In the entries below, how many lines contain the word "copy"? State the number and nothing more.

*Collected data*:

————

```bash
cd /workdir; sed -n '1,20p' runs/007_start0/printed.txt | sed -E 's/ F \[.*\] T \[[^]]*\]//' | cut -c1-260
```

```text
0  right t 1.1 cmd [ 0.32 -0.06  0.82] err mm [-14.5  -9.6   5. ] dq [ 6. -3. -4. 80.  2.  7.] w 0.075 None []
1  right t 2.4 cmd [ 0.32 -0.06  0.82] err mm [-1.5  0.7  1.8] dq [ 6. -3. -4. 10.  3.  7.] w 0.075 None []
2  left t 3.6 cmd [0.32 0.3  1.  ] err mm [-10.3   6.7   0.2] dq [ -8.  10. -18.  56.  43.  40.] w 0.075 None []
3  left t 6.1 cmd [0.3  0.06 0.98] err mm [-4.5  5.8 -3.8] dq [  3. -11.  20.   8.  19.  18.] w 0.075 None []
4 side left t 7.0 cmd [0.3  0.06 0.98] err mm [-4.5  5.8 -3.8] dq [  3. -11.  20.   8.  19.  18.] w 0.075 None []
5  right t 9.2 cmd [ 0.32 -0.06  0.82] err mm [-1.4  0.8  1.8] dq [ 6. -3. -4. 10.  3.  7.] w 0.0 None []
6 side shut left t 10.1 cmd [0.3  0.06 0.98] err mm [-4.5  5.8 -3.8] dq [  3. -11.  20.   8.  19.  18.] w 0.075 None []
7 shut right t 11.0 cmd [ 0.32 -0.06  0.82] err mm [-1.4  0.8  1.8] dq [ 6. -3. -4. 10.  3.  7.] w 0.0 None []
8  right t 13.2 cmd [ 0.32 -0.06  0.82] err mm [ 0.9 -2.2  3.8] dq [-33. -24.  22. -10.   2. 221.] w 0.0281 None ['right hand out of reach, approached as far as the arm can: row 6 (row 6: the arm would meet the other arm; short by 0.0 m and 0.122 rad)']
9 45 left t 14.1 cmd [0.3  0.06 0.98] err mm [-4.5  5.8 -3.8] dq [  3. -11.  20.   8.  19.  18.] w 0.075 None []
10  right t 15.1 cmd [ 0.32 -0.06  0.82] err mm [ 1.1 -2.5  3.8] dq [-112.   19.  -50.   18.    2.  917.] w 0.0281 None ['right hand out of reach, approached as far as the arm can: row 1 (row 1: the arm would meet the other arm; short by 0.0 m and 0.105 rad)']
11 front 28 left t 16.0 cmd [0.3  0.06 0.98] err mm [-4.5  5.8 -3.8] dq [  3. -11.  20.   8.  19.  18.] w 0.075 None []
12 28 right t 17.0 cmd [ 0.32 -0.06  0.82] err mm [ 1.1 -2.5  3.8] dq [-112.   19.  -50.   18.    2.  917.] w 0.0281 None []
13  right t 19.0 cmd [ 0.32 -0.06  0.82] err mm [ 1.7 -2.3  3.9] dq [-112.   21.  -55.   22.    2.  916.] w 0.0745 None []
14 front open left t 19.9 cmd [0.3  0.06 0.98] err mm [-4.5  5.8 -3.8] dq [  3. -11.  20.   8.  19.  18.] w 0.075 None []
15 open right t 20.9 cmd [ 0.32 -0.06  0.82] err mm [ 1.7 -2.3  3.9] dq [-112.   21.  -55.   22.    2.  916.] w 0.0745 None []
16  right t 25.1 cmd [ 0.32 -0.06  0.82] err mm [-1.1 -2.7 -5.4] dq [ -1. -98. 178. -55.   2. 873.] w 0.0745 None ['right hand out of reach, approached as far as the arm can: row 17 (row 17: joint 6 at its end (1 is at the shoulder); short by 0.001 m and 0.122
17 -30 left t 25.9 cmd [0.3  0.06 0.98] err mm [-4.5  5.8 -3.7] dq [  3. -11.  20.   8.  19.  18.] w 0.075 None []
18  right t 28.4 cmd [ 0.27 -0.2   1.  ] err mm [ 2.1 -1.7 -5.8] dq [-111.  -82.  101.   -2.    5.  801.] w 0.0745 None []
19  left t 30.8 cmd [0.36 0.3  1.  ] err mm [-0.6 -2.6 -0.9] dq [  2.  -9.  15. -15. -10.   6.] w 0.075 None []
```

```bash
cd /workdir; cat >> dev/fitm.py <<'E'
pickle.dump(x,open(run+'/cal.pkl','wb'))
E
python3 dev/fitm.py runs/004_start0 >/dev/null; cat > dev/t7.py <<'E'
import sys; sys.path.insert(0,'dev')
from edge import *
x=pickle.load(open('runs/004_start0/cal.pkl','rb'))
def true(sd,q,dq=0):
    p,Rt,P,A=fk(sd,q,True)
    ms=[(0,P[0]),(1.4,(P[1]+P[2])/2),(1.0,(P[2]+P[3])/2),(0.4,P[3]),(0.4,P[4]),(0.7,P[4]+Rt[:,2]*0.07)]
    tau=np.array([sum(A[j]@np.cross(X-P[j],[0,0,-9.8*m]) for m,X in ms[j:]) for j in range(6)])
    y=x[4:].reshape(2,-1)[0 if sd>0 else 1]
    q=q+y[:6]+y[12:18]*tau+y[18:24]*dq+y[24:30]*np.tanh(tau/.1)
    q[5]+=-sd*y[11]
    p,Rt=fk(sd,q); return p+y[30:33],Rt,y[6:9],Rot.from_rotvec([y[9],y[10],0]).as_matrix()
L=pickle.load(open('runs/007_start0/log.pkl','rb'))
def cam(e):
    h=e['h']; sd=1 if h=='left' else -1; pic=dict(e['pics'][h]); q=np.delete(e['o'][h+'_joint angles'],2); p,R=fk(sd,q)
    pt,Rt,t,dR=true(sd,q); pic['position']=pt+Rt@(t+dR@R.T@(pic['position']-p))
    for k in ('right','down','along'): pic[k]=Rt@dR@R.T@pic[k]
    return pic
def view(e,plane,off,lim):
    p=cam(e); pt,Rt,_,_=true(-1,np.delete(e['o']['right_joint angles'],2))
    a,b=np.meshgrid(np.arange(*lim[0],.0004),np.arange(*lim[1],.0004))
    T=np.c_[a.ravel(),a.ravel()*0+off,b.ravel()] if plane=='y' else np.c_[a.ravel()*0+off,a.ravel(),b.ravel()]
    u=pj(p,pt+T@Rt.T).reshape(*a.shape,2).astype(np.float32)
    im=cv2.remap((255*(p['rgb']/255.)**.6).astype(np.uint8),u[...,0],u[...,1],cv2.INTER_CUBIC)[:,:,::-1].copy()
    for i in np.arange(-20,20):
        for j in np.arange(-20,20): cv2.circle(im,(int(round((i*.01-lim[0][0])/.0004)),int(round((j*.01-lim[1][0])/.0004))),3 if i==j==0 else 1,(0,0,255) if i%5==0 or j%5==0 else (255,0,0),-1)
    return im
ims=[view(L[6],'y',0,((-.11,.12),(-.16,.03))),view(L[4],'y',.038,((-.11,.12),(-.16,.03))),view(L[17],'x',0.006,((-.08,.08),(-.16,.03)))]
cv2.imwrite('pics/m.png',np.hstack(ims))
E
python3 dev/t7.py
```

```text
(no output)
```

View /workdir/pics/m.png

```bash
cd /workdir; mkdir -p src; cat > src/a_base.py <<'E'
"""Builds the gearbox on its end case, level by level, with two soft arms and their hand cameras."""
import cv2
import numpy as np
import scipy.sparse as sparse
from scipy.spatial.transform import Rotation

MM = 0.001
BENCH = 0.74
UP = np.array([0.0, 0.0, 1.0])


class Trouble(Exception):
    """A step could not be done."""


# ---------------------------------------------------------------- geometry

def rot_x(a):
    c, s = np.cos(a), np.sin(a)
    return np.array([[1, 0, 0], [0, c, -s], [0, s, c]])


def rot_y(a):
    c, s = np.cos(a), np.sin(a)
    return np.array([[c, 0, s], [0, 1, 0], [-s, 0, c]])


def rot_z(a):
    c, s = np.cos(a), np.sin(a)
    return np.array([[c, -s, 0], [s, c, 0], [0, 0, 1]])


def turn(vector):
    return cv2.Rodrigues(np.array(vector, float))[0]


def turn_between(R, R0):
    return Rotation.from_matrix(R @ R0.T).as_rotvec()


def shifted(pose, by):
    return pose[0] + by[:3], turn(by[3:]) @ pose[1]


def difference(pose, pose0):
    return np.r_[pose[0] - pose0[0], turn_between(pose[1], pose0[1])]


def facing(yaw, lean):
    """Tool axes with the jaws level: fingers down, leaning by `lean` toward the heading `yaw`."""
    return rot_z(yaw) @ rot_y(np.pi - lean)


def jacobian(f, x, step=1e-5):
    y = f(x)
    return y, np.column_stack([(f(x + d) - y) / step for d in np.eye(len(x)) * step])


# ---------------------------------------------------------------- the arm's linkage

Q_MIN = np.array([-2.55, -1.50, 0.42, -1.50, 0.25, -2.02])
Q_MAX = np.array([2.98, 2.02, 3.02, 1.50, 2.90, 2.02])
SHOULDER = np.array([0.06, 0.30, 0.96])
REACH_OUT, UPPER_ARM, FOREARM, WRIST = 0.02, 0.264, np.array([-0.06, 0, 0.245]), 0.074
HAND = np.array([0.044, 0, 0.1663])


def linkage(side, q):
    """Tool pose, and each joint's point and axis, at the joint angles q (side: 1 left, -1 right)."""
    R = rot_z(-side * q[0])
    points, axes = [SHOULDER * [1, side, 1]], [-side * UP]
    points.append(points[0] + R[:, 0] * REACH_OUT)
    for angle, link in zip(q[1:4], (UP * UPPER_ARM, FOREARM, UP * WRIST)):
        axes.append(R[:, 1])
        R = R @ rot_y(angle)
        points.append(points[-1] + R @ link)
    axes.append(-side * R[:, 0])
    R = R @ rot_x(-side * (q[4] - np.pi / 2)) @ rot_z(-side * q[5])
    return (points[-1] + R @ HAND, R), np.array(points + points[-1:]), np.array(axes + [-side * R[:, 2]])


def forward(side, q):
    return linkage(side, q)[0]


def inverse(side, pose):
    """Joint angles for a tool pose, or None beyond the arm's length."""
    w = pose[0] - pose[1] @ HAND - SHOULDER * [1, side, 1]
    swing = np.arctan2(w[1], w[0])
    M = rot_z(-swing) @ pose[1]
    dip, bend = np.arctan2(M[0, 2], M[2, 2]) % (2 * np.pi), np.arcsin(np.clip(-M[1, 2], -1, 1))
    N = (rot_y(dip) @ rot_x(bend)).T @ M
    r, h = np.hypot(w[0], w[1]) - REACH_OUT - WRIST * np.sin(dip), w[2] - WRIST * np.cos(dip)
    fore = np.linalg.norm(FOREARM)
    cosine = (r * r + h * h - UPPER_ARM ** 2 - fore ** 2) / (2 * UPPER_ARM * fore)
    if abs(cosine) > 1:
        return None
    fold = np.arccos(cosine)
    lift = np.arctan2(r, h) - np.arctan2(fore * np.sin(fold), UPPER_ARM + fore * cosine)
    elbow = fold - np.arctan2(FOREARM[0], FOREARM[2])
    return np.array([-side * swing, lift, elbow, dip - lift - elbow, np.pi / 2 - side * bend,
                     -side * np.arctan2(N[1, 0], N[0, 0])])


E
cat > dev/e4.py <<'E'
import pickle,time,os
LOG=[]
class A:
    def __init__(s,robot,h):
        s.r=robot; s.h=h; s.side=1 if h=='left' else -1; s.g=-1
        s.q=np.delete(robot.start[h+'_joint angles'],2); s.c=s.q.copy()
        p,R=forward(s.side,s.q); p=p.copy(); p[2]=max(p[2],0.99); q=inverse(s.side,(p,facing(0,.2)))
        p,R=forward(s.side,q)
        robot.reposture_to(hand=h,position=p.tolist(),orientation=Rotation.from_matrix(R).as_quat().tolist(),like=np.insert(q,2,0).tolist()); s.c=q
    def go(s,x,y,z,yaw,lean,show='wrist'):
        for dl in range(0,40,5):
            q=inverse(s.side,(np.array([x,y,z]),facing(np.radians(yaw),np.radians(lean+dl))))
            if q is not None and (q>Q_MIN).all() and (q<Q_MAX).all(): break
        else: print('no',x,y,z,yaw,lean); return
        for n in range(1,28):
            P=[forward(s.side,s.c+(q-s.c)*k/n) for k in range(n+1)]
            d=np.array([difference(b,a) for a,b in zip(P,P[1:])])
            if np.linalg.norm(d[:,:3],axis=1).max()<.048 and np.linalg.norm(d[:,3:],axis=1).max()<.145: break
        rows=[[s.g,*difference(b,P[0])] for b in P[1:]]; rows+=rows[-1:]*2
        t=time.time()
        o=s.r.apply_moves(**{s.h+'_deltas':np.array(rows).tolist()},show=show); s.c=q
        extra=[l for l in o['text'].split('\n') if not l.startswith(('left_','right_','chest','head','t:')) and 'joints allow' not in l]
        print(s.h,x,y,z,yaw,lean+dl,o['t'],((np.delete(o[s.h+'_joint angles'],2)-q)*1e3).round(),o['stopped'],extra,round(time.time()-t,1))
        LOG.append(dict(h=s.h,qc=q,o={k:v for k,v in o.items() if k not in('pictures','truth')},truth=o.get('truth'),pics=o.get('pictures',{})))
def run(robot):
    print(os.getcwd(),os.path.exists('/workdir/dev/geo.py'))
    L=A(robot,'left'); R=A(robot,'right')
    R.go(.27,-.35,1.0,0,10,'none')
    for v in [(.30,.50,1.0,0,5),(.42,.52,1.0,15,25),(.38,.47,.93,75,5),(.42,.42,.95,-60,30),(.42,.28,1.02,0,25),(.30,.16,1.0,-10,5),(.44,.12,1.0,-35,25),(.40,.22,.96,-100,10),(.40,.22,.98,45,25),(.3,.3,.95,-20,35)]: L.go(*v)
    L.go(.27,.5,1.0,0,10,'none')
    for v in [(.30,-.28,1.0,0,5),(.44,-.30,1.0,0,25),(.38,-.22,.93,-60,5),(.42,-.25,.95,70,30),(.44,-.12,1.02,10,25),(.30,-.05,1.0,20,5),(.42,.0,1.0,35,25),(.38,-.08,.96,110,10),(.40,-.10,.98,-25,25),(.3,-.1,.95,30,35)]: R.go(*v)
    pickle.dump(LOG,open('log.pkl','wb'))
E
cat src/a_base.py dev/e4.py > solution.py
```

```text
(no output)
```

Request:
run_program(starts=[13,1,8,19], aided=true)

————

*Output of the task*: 3